Master Limited Partnerships (MLPs) are one of the more tax efficient income generating investments around, given that investors can deduct depreciation from their distributions and thereby defer portions of their tax liability until they sell. We’ve been running an MLP strategy for many years, directly invested in a portfolio of partnerships. This is the best way to own MLPs for high net worth clients.
Recently I’ve noticed a couple of articles discussing how much tax revenue the IRS forgoes through this treatment. A recent estimate from the non-partisan Joint Committee on Taxation put the figure at $1.2 billion annually. It’s not much in the context of a $3.5 trillion budget, but still worth noting in case tax reform renders this a source of new revenue.
Another interesting development has been the strong growth of various funds (closed end funds, ETFs, ETNs) to hold MLPs for those investors unwilling to deal with K-1s. These vehicles give you a 1099, but the price you pay is a complete loss of the tax efficiency MLPs provide. 1099s come at a considerable cost. Nonetheless, these vehicles are growing strongly. Barrons noted their growth and listed funds that held in aggregate $22BN in MLPs, which is about 10% of the float adjusted market cap of the Alerian MLP index.

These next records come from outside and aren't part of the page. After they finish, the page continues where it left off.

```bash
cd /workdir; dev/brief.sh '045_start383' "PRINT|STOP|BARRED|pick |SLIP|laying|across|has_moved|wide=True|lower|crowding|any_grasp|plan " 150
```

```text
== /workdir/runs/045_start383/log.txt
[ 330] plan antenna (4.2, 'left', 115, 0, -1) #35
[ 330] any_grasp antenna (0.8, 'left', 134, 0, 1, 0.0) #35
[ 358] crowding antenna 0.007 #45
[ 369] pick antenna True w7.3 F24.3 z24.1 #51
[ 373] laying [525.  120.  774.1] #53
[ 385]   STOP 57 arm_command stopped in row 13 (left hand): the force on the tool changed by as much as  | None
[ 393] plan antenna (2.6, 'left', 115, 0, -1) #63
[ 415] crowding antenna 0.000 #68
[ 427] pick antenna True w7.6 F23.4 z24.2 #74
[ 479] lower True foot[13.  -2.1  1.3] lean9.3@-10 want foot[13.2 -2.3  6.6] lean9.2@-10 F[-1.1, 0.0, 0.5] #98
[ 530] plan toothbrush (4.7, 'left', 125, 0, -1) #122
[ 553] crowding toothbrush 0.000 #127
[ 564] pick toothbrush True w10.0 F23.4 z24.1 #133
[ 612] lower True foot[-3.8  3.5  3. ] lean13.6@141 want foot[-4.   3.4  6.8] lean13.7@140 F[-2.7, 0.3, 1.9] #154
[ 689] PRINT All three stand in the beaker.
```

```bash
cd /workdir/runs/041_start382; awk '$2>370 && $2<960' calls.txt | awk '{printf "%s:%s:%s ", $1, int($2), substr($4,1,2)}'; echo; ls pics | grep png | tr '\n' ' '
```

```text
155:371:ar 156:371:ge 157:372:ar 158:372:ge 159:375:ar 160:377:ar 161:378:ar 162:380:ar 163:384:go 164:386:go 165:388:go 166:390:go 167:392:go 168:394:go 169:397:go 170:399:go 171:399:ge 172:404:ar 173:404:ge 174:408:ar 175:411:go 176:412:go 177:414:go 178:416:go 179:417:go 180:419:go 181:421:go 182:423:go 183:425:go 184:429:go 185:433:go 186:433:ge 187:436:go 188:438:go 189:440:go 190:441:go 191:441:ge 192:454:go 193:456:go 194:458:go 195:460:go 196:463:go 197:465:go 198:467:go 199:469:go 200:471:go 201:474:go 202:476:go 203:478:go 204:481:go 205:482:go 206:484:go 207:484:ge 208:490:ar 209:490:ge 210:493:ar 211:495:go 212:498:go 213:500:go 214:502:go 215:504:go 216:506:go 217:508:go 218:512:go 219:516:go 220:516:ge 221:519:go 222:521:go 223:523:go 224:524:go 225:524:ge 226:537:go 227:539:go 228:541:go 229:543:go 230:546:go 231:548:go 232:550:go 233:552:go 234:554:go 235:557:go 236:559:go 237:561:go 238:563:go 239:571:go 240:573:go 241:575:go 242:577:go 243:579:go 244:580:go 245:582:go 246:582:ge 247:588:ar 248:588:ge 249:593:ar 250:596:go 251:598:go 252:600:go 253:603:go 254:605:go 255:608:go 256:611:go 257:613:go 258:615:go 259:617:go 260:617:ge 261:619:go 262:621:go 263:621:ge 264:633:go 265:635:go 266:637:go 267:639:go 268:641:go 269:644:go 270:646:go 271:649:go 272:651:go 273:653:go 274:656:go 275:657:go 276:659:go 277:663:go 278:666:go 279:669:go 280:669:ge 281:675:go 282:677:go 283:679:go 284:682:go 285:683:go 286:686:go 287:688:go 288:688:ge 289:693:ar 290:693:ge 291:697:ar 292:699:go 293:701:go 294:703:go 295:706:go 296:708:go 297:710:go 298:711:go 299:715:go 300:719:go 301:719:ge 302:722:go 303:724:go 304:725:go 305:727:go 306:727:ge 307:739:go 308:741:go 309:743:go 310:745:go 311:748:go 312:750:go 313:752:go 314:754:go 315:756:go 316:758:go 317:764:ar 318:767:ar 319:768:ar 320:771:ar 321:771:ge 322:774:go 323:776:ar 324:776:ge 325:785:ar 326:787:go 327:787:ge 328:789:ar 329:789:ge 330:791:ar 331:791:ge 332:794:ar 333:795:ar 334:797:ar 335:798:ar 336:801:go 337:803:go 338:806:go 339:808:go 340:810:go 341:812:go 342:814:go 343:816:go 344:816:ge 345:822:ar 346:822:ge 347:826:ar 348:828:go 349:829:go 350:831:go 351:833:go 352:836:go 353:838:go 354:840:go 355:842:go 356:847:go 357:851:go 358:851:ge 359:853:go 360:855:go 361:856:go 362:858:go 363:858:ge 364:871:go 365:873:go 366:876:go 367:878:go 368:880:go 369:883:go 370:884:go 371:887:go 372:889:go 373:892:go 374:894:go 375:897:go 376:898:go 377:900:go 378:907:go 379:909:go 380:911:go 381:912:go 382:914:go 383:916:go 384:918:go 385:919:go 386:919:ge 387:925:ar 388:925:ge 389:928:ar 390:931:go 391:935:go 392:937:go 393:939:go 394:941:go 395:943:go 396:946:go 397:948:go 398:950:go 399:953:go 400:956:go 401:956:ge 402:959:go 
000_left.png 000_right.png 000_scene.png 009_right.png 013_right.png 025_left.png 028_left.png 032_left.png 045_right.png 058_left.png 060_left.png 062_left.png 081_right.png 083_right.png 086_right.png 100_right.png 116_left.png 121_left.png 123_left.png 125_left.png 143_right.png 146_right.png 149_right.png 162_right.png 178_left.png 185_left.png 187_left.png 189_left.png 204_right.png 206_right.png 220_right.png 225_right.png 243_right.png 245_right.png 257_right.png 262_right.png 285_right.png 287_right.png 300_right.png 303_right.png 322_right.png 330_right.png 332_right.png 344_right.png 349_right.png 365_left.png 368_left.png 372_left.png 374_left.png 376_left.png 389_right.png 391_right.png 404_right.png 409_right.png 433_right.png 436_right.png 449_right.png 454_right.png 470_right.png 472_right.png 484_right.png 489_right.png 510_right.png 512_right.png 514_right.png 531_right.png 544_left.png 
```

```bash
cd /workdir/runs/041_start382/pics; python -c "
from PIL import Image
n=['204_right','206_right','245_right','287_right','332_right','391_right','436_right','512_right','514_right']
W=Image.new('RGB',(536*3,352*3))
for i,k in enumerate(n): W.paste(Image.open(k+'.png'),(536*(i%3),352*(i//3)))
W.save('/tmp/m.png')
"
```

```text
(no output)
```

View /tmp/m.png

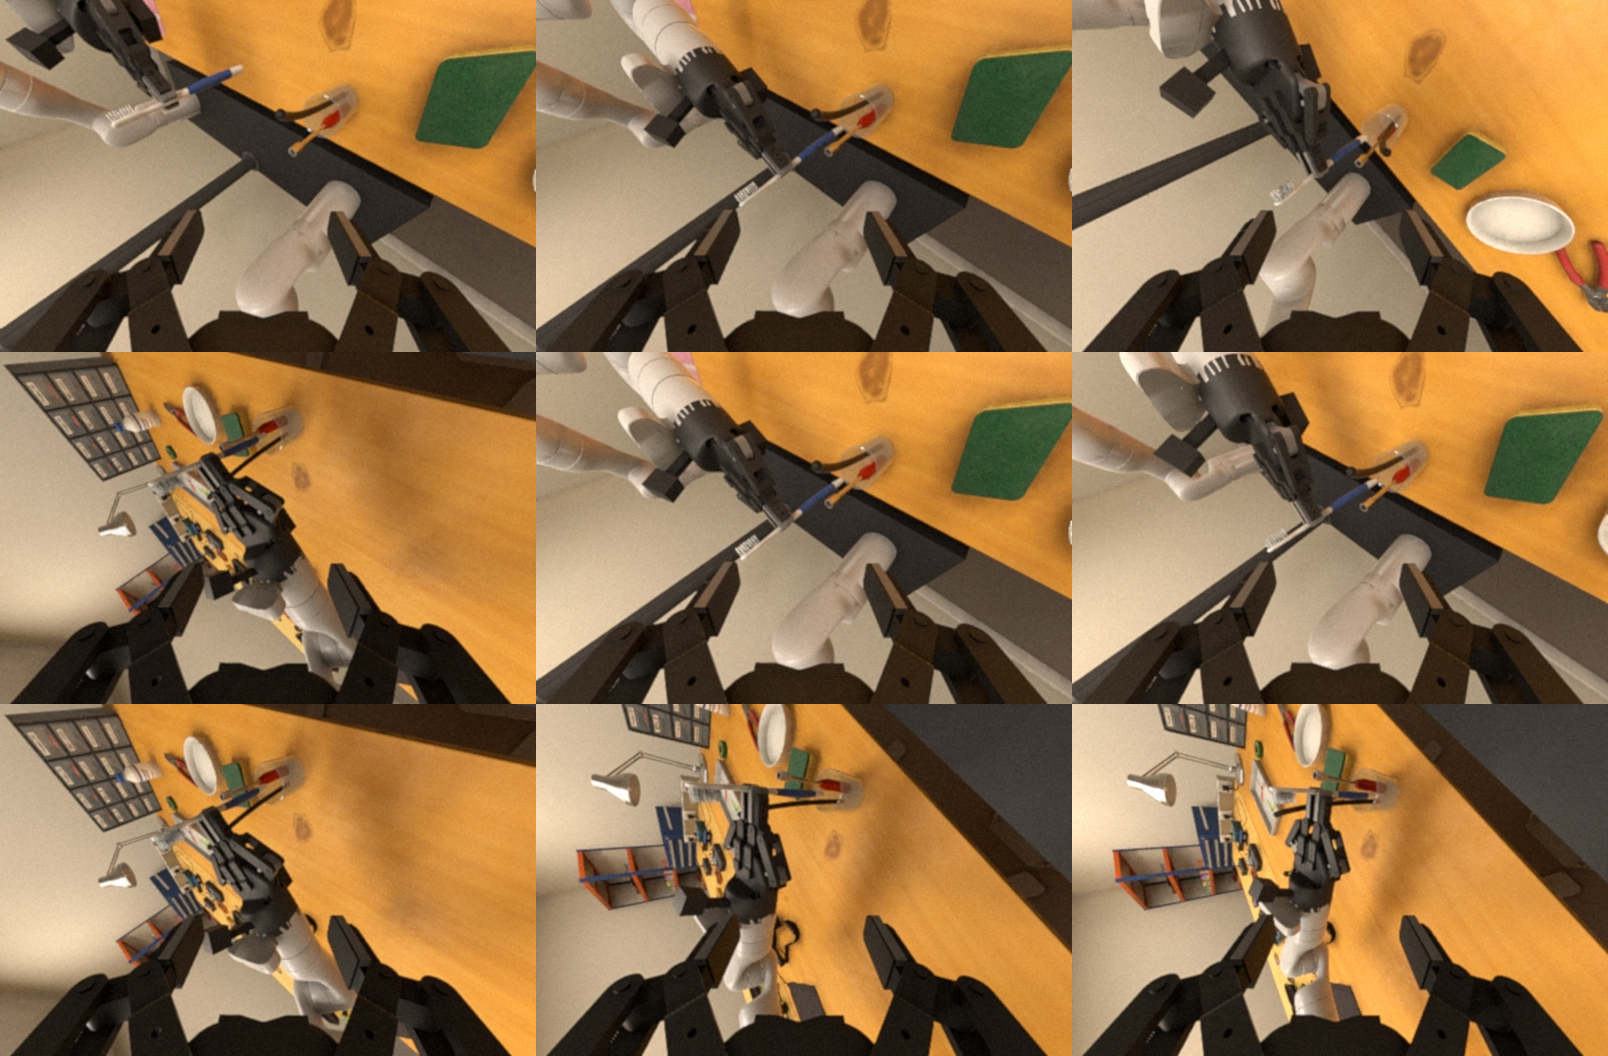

Although all these vehicles are only appropriate for smaller investors, their growth is performing a great service to people who continue to invest directly in MLPs and receive K-1s. Because the indirect investors are receiving their returns after tax, the tax loss to the U.S. Treasury is less than would otherwise be the case. Let’s hope that all these funds continue to grow, funded by smaller and less tax sensitive investors.